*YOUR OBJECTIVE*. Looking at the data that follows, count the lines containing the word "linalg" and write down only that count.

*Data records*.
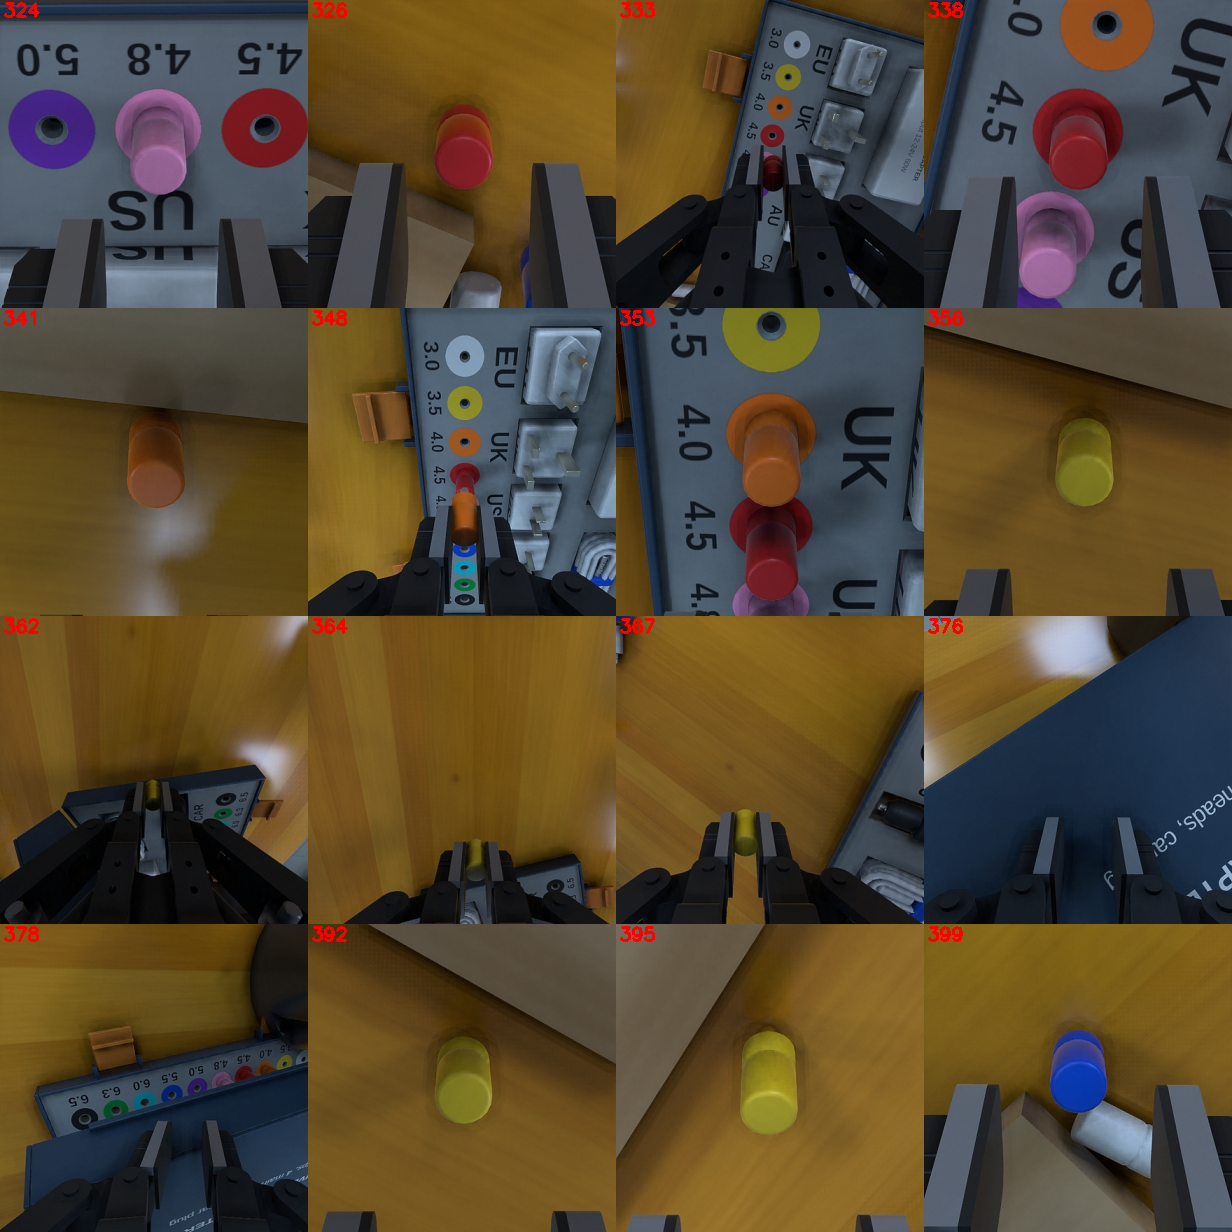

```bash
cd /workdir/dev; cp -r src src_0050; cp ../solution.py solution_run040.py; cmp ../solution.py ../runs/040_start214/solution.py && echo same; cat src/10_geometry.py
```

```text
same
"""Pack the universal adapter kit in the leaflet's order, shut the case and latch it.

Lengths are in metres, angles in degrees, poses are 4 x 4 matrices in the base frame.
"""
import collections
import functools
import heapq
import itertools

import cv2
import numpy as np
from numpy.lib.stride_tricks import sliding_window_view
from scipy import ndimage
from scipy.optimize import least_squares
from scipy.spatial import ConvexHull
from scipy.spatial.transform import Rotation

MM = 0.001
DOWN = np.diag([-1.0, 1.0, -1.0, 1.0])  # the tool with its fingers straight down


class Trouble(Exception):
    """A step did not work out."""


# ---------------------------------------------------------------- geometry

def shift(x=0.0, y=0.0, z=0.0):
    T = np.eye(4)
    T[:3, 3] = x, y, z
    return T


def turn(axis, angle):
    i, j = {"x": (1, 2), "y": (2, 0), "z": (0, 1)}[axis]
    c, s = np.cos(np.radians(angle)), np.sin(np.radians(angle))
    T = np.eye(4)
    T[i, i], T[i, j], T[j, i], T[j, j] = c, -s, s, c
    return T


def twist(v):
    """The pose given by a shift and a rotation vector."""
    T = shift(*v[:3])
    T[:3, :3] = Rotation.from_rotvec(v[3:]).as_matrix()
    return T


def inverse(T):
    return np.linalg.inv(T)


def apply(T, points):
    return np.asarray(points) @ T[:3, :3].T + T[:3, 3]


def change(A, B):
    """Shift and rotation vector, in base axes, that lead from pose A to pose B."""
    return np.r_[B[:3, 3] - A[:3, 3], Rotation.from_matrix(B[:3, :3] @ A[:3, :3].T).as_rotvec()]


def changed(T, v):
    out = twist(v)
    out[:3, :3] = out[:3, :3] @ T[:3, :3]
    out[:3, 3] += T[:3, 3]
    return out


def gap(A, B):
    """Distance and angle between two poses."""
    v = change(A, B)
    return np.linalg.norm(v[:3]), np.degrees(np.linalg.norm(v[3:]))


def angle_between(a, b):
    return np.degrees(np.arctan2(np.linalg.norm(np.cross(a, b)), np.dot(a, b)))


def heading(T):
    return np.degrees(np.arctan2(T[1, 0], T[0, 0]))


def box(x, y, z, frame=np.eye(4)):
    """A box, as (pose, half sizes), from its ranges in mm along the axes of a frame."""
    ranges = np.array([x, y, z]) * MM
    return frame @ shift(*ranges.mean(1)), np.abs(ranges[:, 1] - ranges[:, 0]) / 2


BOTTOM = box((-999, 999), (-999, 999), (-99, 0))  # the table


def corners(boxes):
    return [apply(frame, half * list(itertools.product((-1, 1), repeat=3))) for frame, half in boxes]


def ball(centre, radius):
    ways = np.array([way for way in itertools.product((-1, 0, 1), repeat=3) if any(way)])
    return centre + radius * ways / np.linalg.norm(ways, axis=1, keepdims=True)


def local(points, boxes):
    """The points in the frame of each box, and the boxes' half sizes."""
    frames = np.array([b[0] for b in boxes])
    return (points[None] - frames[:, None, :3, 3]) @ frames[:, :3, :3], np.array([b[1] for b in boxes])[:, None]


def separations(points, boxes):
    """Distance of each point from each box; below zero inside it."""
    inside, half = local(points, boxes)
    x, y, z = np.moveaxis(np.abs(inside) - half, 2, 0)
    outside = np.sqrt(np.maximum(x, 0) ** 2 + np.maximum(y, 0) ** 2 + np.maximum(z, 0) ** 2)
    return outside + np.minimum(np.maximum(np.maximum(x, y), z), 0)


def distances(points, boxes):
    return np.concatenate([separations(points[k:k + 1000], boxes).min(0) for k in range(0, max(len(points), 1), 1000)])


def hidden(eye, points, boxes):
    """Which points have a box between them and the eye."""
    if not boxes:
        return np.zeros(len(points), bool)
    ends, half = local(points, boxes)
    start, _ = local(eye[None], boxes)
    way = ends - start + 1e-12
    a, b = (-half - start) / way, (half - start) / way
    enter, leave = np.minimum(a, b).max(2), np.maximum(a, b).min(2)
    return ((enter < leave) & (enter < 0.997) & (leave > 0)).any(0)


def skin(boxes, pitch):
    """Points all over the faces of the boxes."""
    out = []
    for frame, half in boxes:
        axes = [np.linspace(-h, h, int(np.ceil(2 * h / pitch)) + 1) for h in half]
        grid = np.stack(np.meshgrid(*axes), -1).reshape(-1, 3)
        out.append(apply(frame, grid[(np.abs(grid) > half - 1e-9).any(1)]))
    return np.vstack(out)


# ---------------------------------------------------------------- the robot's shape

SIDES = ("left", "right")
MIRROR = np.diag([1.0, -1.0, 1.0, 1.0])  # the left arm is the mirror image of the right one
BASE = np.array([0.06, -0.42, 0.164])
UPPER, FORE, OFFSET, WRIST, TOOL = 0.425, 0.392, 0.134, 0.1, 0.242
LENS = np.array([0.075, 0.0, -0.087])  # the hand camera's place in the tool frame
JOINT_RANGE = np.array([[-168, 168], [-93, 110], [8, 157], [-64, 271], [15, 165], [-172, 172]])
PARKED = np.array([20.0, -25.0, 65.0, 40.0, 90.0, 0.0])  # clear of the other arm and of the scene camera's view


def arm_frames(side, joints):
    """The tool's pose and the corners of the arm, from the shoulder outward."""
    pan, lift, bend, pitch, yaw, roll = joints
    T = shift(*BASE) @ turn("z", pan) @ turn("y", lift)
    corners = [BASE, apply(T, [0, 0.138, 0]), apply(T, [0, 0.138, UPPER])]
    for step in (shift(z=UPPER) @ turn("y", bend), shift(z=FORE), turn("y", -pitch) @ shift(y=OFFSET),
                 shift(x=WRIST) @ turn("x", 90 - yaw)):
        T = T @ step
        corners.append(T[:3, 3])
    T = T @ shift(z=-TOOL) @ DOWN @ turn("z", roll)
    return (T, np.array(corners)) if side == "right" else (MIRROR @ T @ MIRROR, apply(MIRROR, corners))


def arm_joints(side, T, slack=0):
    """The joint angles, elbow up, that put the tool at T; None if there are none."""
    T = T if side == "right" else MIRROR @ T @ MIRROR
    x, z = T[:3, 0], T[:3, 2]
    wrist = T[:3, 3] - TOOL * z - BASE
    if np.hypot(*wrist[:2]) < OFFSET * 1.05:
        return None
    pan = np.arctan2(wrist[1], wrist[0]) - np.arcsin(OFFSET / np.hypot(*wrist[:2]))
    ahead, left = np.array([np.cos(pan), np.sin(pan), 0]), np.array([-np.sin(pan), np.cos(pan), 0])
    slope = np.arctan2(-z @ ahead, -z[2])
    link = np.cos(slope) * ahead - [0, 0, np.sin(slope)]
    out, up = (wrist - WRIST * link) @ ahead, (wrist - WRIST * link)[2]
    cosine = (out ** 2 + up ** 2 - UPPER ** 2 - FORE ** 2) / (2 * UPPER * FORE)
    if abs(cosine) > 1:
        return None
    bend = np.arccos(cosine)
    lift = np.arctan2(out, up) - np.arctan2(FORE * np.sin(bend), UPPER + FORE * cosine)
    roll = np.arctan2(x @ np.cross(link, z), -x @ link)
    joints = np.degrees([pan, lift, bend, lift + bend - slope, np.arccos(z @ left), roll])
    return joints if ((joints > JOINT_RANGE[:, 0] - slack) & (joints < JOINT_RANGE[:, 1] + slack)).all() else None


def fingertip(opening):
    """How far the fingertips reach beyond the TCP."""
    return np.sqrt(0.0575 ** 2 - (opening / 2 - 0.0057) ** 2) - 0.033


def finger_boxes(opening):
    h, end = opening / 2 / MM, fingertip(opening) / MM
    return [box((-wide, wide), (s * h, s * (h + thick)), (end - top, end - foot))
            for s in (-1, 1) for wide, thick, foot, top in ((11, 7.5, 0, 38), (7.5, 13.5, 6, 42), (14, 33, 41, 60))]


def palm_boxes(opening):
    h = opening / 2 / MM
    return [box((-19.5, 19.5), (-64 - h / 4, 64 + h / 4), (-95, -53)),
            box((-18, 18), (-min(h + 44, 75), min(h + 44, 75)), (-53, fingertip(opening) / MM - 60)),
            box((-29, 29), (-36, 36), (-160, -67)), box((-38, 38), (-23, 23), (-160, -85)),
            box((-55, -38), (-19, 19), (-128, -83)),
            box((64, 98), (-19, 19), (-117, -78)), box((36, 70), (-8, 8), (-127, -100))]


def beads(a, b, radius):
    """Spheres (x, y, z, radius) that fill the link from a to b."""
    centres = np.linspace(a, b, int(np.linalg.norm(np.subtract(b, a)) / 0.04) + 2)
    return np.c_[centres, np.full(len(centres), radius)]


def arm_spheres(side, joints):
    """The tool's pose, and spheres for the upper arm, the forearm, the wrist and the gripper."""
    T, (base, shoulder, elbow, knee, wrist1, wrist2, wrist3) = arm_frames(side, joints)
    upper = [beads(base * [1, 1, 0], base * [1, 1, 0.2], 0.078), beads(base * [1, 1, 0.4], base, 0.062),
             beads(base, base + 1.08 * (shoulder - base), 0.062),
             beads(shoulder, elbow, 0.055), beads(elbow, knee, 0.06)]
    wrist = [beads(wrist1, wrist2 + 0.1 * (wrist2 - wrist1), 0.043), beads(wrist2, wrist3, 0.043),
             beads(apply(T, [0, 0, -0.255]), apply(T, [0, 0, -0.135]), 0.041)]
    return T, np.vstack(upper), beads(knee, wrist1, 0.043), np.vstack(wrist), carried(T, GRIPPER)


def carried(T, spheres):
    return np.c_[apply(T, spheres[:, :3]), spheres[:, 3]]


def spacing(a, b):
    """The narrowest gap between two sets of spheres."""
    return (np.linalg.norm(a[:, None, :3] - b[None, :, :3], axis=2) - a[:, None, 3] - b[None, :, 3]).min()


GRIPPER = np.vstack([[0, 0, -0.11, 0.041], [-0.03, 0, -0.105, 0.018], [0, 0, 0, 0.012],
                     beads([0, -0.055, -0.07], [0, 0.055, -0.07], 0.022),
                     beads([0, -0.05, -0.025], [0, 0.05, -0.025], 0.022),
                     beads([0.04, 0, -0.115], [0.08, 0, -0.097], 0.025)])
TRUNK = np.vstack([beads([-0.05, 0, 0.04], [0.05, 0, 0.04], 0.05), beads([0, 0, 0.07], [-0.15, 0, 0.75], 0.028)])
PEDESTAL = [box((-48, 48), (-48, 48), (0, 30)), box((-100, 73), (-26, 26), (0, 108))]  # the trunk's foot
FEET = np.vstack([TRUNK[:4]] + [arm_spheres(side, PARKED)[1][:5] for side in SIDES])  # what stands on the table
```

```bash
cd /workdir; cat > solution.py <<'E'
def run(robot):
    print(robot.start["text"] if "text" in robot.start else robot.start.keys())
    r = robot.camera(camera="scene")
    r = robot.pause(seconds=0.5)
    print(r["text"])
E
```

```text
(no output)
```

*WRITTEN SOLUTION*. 6